Jerry West, Lakers legend and architect of 'Showtime' era, dies at 86

Mike Kupper, Los Angeles Times on

Published in Basketball

LOS ANGELES — Jerry West, the legendary Lakers player and later coach and general manager who took the team to stunning heights season after season but could never quite satisfy his own impossibly high standards, has died.

Regarded as a near deity through the NBA, West died Wednesday with his wife, Karen, by his side, the Los Angeles Clippers announced. AP also confirmed his passing.
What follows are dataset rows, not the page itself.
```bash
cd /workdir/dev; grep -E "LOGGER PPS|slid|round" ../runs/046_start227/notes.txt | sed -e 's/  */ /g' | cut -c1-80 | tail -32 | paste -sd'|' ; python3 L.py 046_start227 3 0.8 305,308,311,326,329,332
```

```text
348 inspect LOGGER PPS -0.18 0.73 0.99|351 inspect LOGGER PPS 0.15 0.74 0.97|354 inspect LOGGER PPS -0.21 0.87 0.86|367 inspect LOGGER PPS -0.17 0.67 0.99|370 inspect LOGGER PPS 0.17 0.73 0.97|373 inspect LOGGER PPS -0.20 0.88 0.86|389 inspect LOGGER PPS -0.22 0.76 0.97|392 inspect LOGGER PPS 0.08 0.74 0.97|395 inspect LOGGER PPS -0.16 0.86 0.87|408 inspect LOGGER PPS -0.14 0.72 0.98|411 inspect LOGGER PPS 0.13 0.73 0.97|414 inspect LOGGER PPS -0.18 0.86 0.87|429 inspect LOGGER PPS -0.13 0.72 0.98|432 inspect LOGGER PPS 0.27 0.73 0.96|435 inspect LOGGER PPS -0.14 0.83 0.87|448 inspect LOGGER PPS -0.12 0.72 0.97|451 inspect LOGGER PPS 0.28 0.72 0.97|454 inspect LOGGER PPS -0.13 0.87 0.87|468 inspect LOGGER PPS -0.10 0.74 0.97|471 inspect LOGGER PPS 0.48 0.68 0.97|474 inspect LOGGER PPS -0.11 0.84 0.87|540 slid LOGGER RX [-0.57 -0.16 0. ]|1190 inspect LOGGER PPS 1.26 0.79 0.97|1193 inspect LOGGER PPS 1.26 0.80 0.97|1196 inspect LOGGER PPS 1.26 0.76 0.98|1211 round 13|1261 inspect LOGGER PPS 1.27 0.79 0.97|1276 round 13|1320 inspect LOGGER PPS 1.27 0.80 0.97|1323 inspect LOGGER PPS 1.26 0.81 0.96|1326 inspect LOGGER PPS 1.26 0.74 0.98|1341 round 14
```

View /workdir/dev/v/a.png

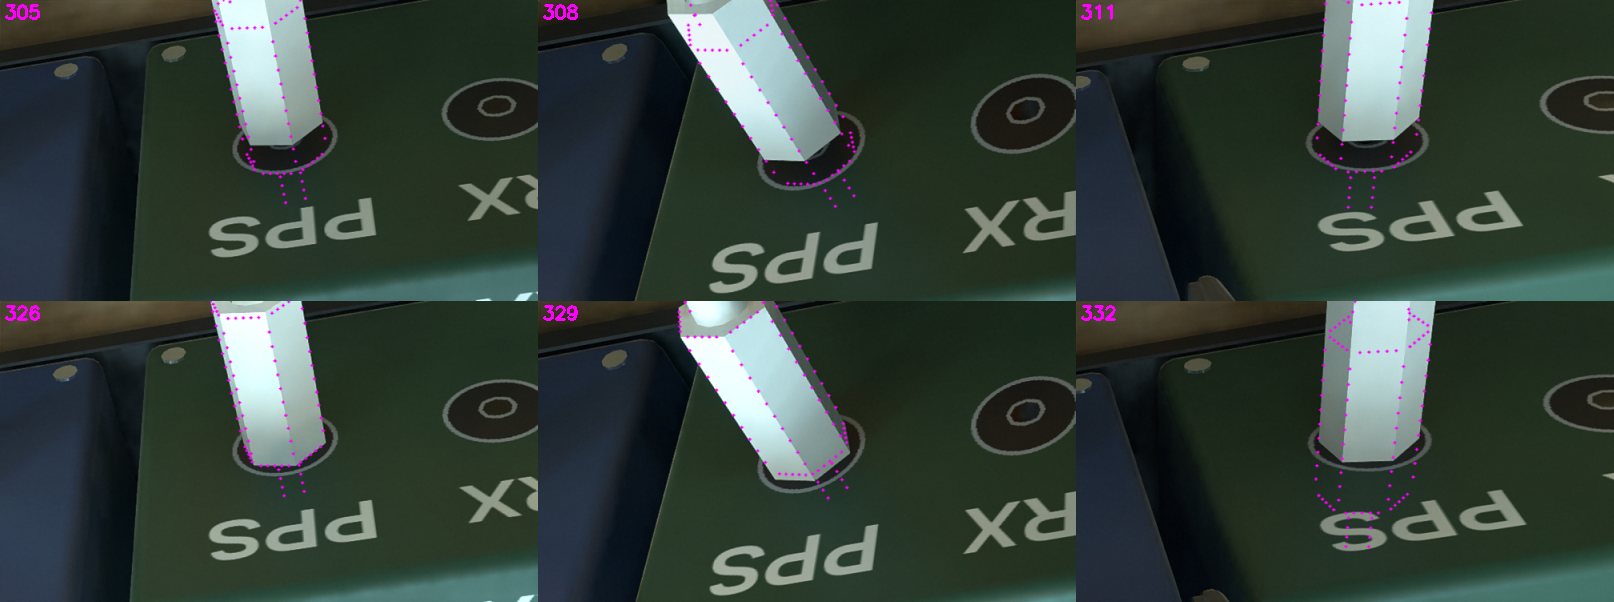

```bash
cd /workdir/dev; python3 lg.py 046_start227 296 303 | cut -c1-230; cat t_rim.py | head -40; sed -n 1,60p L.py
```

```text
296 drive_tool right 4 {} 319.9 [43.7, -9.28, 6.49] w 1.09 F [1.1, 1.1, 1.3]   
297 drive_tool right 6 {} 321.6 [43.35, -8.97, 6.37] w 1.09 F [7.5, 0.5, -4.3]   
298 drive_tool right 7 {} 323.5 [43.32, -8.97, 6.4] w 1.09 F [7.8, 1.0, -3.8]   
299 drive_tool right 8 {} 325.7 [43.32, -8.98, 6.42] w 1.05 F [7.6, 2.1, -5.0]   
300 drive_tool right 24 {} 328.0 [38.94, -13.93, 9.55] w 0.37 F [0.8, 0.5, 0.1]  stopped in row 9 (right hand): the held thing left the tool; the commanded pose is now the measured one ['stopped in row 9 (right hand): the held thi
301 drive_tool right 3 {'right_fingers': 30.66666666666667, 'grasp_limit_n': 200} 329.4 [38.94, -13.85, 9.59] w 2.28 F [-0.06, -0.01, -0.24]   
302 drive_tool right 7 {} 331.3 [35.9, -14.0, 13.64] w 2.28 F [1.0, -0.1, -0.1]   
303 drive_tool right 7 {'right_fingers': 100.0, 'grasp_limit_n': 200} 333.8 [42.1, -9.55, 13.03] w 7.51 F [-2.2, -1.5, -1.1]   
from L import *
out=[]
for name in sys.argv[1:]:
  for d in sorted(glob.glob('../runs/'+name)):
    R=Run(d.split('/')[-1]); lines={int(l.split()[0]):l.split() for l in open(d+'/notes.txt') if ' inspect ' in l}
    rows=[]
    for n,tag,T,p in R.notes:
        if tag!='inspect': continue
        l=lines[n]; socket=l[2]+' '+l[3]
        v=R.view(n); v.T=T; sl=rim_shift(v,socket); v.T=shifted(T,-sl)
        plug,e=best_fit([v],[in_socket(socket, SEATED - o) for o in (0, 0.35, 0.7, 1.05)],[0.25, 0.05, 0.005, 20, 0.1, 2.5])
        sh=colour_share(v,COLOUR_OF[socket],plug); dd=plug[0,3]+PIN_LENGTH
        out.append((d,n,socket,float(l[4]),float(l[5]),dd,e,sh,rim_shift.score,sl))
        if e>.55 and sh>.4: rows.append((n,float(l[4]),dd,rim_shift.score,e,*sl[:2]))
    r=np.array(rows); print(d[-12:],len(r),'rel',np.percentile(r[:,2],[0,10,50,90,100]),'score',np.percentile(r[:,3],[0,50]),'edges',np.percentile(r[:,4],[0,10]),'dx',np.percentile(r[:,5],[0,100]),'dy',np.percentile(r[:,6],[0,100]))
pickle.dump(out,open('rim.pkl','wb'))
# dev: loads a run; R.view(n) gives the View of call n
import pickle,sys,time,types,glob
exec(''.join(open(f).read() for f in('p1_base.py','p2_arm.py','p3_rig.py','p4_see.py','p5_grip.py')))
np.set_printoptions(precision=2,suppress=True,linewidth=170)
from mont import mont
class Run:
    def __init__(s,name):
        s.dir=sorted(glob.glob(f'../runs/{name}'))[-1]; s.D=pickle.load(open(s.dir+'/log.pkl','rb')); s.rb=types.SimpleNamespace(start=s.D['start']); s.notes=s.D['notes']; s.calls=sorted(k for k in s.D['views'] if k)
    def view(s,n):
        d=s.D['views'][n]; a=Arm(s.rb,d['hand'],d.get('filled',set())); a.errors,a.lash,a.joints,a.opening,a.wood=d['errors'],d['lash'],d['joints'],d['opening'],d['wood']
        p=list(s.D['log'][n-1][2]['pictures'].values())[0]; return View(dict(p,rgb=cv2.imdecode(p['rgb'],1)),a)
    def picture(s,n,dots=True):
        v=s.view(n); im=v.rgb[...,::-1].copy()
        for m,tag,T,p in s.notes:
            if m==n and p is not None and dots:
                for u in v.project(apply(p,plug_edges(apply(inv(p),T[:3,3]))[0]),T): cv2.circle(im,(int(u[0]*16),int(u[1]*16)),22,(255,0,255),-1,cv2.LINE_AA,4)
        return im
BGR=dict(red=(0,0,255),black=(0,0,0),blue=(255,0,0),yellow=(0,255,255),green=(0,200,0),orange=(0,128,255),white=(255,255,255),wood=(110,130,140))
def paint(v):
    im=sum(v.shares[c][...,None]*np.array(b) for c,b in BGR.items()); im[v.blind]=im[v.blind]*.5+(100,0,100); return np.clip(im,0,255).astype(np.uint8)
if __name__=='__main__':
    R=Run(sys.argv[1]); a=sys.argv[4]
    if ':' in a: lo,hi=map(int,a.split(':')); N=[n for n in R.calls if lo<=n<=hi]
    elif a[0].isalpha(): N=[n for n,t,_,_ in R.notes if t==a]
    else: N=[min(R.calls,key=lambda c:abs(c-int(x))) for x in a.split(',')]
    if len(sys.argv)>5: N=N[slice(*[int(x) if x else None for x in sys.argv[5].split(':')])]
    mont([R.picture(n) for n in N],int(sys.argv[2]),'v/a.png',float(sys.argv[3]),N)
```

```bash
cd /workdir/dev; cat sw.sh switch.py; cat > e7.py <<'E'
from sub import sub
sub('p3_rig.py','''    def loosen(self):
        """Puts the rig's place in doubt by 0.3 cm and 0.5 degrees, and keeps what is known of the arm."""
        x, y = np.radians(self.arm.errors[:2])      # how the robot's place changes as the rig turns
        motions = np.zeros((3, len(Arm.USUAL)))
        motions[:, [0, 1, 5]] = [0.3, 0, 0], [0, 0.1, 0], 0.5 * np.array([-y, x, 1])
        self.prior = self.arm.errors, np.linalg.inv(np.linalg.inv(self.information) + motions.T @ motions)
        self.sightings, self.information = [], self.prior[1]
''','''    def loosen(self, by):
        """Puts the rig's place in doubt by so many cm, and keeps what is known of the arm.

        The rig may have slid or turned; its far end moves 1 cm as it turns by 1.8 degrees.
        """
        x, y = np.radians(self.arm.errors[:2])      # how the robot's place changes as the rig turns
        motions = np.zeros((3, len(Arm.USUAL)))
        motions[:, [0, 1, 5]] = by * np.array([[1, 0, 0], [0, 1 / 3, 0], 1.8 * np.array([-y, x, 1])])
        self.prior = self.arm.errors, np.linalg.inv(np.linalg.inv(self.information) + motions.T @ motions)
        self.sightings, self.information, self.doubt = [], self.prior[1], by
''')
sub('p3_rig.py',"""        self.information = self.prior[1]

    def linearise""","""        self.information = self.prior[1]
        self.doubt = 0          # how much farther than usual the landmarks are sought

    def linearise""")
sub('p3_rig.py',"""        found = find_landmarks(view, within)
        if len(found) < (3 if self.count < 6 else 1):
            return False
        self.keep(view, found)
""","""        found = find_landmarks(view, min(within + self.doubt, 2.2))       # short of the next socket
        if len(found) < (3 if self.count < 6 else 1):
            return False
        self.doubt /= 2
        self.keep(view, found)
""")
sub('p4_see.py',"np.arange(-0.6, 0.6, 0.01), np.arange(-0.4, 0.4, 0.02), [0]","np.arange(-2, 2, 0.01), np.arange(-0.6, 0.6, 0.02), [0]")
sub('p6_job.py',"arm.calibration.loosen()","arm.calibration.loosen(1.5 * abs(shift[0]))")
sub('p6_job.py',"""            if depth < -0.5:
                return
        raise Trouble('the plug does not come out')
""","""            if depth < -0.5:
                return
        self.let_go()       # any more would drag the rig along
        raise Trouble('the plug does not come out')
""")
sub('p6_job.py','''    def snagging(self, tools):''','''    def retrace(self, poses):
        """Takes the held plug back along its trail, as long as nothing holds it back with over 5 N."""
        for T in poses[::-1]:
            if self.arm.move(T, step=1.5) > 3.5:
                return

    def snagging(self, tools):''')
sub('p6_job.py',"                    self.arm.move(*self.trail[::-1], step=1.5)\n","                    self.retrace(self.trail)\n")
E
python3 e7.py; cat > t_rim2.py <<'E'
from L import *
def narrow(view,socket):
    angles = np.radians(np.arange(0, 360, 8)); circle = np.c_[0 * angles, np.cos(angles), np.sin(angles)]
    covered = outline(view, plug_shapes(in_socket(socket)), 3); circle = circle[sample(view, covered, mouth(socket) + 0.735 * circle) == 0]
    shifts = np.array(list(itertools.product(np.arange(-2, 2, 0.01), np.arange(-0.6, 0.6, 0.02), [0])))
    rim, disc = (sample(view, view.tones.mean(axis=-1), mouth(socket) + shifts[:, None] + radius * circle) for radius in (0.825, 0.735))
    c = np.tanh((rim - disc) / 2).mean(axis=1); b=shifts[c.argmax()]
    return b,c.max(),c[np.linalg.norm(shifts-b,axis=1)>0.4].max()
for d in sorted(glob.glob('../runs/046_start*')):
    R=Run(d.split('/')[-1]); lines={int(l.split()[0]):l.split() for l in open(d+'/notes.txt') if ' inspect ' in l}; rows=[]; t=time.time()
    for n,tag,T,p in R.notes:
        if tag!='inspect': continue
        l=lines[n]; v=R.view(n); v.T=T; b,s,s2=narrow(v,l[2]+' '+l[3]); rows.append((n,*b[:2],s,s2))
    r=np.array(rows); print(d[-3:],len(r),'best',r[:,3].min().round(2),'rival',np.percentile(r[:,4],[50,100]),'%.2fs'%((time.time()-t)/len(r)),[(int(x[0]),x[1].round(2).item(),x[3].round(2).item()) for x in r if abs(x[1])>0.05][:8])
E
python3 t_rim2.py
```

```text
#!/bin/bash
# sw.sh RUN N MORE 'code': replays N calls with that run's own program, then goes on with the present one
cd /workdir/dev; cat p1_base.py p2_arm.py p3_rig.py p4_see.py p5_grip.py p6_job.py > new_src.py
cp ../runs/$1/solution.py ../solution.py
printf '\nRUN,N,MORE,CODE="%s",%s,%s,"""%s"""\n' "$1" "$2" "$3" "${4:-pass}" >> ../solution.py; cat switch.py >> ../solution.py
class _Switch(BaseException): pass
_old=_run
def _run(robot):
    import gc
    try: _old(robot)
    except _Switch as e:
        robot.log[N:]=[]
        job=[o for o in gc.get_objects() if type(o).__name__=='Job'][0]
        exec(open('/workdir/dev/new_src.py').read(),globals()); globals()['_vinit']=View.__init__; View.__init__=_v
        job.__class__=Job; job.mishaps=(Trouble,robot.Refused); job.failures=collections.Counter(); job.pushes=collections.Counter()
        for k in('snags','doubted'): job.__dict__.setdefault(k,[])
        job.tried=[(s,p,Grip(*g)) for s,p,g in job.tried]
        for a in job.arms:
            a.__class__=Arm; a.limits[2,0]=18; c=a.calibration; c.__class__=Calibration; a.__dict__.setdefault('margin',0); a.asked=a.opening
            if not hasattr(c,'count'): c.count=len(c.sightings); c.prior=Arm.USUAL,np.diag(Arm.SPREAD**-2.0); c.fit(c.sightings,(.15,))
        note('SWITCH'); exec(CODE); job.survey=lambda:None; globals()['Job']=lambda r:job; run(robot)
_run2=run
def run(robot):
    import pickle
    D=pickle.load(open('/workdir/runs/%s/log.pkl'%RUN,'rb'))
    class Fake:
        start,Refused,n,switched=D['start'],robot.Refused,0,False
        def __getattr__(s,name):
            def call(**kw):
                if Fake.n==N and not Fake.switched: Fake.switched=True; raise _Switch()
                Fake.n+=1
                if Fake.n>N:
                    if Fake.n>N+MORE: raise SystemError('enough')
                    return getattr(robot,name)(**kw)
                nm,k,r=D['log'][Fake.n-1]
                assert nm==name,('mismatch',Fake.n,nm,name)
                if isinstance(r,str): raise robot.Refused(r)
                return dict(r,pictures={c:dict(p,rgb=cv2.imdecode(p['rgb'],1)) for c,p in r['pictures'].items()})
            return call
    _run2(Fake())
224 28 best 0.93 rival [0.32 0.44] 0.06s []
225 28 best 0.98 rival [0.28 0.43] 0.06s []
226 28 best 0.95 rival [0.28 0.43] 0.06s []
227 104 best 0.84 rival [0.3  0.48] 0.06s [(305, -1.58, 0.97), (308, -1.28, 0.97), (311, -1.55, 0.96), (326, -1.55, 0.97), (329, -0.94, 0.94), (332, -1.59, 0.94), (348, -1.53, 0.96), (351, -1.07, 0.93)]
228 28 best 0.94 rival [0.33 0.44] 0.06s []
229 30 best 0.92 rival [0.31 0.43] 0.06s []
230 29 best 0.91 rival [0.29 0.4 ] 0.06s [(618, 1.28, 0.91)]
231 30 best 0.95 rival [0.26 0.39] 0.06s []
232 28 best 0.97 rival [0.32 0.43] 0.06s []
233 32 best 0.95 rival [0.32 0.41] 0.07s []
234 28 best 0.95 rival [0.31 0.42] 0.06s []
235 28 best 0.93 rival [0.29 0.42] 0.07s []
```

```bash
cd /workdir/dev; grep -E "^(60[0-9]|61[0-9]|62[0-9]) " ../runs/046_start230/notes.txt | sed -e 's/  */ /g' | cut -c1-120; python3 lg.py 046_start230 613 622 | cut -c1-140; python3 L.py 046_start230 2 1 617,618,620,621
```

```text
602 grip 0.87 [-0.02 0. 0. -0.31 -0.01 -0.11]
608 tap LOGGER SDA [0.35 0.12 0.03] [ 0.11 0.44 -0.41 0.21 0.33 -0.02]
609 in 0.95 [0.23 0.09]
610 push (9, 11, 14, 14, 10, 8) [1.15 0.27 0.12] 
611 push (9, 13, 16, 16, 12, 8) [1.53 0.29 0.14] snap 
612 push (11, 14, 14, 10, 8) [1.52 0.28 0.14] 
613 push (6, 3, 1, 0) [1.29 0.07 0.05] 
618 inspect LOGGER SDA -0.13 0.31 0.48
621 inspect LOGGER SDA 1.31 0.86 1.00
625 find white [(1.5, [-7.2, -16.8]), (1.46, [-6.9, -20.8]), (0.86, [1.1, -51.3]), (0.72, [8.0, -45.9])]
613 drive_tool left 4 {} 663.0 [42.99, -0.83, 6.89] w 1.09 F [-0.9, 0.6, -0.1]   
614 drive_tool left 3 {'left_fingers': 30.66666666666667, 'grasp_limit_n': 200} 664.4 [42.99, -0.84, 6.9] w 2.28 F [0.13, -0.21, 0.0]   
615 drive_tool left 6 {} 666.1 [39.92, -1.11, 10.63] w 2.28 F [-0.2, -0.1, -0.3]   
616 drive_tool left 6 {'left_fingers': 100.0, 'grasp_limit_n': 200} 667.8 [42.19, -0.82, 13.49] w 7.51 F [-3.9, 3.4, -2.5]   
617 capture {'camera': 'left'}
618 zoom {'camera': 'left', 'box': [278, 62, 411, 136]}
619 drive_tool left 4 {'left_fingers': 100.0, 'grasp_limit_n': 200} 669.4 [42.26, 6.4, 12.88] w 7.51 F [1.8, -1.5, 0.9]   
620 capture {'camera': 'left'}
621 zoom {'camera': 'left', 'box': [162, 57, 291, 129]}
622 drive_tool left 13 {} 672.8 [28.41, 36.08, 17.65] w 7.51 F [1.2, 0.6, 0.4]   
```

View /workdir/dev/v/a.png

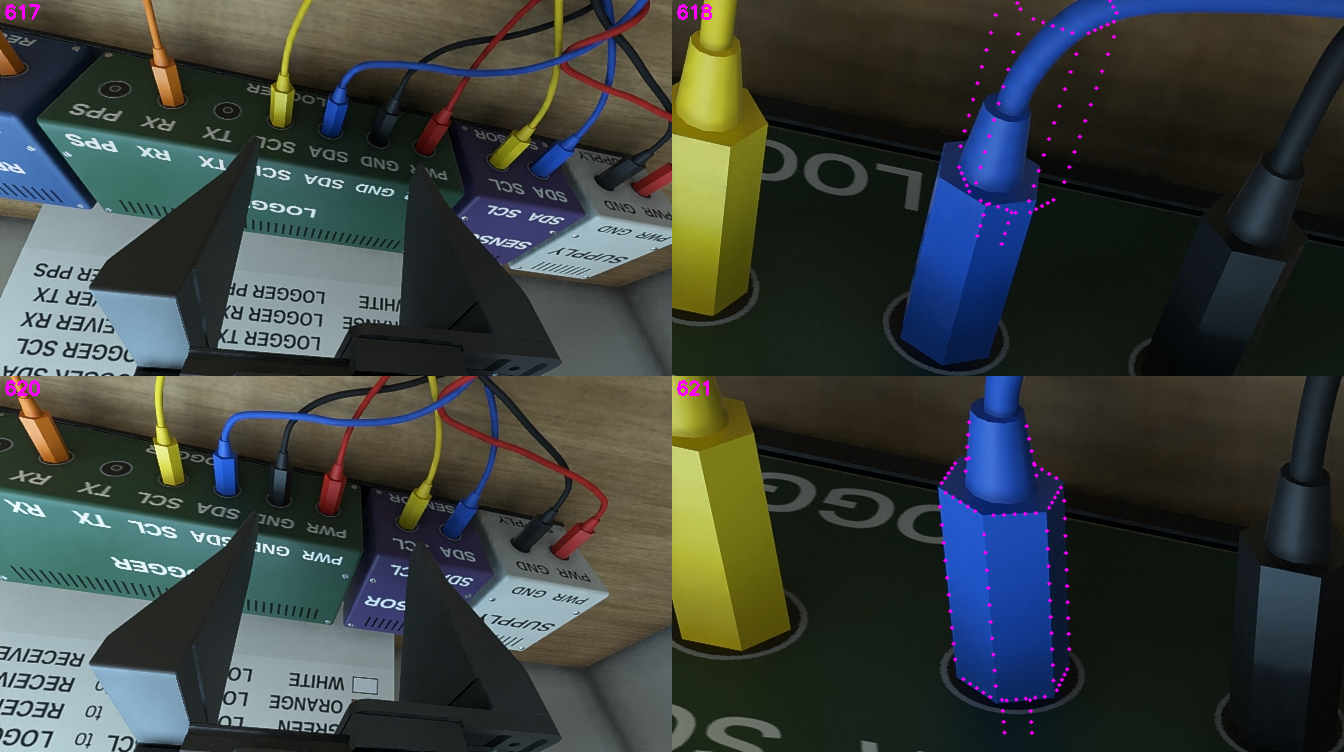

He was 86.

As a player, he ranked — and still ranks — as one of the best ever to play in the NBA. That his silhouette would come to be featured on the NBA logo that adorns every uniform and every NBA-related piece of merchandise only seemed fitting.

As a coach, he never had a losing season and took his team to the playoffs in each of the three years he was in command.

As a general manager, in establishing the Lakers as a dynasty, he built some of the greatest teams in Lakers history, from refining the already fluid Magic Johnson-Kareem Abdul-Jabbar “Showtime” unit to engineering the sniping Kobe Bryant-Shaquille O’Neal bunch. The Lakers went to the NBA finals eight times and won four championships in his 18 seasons as a Lakers executive, and teams he’d built won two more titles after he’d retired.

His statue — it looks a lot like the logo — stands in front of Arena , silent testimony to his Olympic gold medal, his NCAA Final Four most-outstanding-player award, his niche in the Basketball Hall of Fame, his 14 All-Star game appearances, his 27-point scoring average, his most-valuable-player awards in both the NBA finals and the All-Star game, his executive-of-the-year awards, his game-tying 63-foot shot against the New York Knicks in the 1970 finals, his “Mr. Clutch” nickname, and on it went.

Impressive accomplishments, most would agree. West thought otherwise. With him, it wasn’t so much what he’d done. The missed shots, the lost games, the almost-but-not-quite championships, these were the things that stuck with him, that turned basketball, the thing he loved most and did best, into daily torture.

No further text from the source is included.